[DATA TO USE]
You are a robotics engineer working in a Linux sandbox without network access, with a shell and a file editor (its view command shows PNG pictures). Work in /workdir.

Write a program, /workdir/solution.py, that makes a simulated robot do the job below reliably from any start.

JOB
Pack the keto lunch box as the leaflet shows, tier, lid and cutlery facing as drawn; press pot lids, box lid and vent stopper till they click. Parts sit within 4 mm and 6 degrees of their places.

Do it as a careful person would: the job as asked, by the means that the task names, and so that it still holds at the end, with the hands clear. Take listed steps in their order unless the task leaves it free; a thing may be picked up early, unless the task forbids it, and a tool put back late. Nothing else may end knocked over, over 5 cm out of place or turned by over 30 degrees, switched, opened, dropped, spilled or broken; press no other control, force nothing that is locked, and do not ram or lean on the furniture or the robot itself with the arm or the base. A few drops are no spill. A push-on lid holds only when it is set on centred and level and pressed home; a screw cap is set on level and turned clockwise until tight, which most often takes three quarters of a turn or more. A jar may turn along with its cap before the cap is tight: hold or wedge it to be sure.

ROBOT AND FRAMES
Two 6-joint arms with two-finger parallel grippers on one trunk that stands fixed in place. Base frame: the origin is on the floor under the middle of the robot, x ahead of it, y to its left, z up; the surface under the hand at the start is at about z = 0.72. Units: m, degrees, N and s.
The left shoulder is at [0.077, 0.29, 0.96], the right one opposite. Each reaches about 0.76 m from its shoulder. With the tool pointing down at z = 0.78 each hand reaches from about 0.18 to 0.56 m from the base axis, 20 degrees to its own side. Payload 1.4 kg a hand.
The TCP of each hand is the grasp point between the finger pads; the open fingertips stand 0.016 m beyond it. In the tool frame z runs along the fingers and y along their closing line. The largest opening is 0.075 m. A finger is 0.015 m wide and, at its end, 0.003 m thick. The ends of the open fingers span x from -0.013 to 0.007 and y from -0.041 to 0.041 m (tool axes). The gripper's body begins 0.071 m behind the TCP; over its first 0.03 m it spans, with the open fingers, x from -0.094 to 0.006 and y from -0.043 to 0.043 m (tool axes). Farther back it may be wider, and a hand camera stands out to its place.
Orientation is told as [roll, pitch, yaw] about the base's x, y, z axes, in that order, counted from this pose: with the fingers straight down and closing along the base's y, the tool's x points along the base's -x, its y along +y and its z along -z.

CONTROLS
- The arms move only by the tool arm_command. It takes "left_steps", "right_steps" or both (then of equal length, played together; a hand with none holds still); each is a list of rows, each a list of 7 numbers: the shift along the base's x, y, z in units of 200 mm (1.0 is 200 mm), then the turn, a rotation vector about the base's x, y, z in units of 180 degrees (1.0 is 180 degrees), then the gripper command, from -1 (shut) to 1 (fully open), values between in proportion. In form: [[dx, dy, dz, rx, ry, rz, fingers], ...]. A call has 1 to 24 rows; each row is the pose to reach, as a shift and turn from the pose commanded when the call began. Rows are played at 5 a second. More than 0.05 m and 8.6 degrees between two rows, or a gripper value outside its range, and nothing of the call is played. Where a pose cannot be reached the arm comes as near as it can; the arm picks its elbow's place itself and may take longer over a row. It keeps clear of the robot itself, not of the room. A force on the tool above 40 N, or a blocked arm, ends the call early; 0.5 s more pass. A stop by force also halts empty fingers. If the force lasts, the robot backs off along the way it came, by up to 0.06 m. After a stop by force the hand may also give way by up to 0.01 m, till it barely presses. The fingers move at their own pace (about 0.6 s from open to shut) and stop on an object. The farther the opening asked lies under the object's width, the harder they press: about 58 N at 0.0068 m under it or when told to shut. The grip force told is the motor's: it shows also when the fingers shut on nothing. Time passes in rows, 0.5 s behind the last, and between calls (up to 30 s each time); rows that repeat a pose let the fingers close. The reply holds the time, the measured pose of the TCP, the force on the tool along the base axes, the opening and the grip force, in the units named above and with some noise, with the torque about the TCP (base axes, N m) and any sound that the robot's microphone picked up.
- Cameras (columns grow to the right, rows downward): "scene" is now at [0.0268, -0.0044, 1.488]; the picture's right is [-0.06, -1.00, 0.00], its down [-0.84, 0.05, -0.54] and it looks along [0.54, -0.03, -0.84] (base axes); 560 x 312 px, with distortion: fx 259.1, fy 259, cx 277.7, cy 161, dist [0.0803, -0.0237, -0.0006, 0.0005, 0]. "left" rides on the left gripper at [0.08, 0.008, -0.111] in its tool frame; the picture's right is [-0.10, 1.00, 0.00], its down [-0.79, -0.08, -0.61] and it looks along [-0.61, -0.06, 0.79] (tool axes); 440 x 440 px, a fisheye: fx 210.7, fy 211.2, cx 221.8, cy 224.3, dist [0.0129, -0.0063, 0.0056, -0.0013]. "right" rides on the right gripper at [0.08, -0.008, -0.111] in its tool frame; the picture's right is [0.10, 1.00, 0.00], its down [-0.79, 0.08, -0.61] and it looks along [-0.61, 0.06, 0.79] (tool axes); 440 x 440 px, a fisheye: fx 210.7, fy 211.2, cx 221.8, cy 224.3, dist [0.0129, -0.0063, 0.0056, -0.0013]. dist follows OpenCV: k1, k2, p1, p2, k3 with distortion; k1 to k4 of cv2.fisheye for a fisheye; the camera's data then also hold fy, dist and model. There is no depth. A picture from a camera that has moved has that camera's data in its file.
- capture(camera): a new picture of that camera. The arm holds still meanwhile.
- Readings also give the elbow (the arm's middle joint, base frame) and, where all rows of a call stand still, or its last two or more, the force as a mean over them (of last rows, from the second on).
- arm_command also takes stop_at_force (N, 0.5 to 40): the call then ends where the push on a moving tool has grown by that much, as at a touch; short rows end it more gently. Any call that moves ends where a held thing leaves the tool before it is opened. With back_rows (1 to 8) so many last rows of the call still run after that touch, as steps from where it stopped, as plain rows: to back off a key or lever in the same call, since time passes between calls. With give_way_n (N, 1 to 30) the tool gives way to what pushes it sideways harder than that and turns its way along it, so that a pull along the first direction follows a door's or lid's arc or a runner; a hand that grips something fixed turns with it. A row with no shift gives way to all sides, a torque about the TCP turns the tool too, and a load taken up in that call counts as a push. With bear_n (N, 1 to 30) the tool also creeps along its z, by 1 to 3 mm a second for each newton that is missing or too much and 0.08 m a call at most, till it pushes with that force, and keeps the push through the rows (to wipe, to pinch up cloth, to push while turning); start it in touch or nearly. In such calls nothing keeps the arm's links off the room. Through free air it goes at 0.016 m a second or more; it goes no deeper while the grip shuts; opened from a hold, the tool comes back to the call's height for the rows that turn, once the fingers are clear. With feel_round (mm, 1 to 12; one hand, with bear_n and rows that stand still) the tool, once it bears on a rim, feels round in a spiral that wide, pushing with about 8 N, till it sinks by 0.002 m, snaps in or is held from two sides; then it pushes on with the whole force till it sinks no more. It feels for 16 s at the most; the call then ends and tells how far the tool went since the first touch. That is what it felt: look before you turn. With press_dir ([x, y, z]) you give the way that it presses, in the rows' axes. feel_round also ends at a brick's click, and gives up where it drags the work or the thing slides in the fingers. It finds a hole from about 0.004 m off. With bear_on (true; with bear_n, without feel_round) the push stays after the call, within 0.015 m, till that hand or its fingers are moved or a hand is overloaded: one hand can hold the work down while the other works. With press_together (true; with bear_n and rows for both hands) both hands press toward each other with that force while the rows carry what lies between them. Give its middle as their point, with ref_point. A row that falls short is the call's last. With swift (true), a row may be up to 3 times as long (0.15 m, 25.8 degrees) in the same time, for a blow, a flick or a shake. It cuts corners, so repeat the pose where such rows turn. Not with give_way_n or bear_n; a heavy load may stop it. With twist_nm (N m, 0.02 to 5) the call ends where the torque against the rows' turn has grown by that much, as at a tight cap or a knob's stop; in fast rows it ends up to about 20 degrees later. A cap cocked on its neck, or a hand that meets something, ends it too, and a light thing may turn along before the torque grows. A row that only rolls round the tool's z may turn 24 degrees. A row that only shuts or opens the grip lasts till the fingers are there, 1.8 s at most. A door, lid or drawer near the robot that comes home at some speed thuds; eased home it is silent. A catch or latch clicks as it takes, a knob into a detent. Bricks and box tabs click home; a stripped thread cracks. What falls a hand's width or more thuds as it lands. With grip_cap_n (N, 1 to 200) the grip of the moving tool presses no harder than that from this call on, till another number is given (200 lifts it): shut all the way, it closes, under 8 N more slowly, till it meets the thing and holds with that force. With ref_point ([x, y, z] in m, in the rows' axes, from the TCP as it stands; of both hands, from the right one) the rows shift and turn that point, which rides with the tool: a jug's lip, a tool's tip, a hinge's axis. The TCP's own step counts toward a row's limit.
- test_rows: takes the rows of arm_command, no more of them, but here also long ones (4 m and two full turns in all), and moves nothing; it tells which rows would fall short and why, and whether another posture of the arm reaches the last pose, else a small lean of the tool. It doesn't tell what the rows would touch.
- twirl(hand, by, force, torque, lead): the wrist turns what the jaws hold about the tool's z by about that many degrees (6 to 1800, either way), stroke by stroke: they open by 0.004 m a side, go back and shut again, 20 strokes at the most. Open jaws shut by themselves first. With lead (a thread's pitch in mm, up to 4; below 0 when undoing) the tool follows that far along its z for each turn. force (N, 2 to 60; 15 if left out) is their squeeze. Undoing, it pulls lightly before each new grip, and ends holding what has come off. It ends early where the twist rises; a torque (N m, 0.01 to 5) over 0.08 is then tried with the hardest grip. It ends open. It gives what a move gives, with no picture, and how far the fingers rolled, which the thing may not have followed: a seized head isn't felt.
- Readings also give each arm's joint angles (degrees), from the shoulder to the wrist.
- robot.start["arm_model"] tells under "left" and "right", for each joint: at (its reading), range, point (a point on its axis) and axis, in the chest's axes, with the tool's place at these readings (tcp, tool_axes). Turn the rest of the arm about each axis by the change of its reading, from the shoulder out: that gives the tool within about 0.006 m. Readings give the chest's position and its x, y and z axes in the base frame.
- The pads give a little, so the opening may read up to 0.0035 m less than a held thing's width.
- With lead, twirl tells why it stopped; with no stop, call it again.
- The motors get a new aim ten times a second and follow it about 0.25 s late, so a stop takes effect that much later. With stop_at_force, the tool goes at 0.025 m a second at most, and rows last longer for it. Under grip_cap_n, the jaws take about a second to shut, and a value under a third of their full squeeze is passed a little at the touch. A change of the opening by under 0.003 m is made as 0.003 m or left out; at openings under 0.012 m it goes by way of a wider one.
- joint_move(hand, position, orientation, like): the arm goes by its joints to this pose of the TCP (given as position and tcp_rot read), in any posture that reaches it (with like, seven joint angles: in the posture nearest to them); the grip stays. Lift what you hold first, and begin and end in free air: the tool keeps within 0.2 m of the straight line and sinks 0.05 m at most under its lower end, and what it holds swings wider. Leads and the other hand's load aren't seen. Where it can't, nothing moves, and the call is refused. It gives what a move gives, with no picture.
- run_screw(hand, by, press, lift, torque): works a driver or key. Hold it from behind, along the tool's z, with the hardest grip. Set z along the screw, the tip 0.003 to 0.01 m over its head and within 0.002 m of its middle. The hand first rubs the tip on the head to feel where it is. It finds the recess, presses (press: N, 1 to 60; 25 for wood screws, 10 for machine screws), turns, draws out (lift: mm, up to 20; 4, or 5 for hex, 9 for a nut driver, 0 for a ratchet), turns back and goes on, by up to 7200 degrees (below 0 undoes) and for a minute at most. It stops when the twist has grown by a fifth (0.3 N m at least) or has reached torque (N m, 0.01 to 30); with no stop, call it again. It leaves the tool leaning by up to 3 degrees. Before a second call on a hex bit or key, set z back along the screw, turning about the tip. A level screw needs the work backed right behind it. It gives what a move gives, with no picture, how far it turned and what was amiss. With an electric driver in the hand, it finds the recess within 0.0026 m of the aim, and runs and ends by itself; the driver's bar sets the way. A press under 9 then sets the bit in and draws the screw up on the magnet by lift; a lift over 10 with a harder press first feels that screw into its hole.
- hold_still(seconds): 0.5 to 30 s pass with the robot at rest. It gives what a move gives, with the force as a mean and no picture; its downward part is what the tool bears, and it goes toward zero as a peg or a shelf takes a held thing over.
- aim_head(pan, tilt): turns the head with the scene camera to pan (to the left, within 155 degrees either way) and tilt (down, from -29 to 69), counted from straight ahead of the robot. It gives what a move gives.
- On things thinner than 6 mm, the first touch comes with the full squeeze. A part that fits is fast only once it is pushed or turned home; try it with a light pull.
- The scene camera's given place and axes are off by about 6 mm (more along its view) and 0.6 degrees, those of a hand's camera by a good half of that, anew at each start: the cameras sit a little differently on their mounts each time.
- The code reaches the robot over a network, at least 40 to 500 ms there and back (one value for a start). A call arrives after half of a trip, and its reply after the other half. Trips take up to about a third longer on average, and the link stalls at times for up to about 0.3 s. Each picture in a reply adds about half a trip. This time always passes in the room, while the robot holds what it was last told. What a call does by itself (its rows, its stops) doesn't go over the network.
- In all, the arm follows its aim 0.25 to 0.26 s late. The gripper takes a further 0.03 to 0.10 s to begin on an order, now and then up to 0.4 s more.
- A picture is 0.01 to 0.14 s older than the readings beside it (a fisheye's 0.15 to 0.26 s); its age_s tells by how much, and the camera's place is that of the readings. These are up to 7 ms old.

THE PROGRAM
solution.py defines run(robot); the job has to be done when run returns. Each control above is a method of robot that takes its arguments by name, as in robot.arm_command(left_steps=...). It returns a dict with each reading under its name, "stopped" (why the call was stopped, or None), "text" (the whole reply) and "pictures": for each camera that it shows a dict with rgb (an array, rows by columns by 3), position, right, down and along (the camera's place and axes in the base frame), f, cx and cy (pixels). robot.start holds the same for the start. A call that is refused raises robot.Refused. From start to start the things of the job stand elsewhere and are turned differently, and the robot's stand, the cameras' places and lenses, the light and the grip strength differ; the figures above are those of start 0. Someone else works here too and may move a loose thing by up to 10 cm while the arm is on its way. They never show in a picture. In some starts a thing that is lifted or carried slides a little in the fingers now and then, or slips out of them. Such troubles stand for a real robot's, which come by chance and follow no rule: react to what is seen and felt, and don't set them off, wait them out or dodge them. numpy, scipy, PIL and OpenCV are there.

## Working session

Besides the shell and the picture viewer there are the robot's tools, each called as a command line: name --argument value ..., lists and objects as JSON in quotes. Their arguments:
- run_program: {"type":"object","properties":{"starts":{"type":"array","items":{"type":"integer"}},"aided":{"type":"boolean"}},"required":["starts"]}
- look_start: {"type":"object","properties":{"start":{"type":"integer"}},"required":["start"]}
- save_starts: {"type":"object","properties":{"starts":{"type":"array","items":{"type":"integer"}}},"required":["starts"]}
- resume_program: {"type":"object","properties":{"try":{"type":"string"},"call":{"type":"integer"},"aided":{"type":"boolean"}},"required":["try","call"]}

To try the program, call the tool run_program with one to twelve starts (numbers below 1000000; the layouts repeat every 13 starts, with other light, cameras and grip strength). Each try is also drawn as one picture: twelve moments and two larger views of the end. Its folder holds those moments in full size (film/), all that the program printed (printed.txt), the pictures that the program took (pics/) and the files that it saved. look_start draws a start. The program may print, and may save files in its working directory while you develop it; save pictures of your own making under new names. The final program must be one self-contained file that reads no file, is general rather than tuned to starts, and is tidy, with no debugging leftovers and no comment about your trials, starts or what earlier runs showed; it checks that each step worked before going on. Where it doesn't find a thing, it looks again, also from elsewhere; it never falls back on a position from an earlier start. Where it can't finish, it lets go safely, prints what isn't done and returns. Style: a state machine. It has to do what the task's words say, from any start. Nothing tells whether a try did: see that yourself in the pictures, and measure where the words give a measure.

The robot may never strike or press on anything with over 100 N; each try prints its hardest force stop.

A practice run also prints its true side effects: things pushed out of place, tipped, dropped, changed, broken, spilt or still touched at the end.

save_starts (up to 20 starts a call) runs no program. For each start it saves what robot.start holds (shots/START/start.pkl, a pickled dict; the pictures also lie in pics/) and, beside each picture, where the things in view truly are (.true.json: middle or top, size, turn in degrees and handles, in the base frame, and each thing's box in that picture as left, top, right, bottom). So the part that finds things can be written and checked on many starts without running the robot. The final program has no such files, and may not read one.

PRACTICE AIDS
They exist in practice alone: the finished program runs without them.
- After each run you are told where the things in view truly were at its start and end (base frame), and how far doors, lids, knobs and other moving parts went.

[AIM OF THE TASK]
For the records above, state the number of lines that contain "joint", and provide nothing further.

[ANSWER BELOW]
5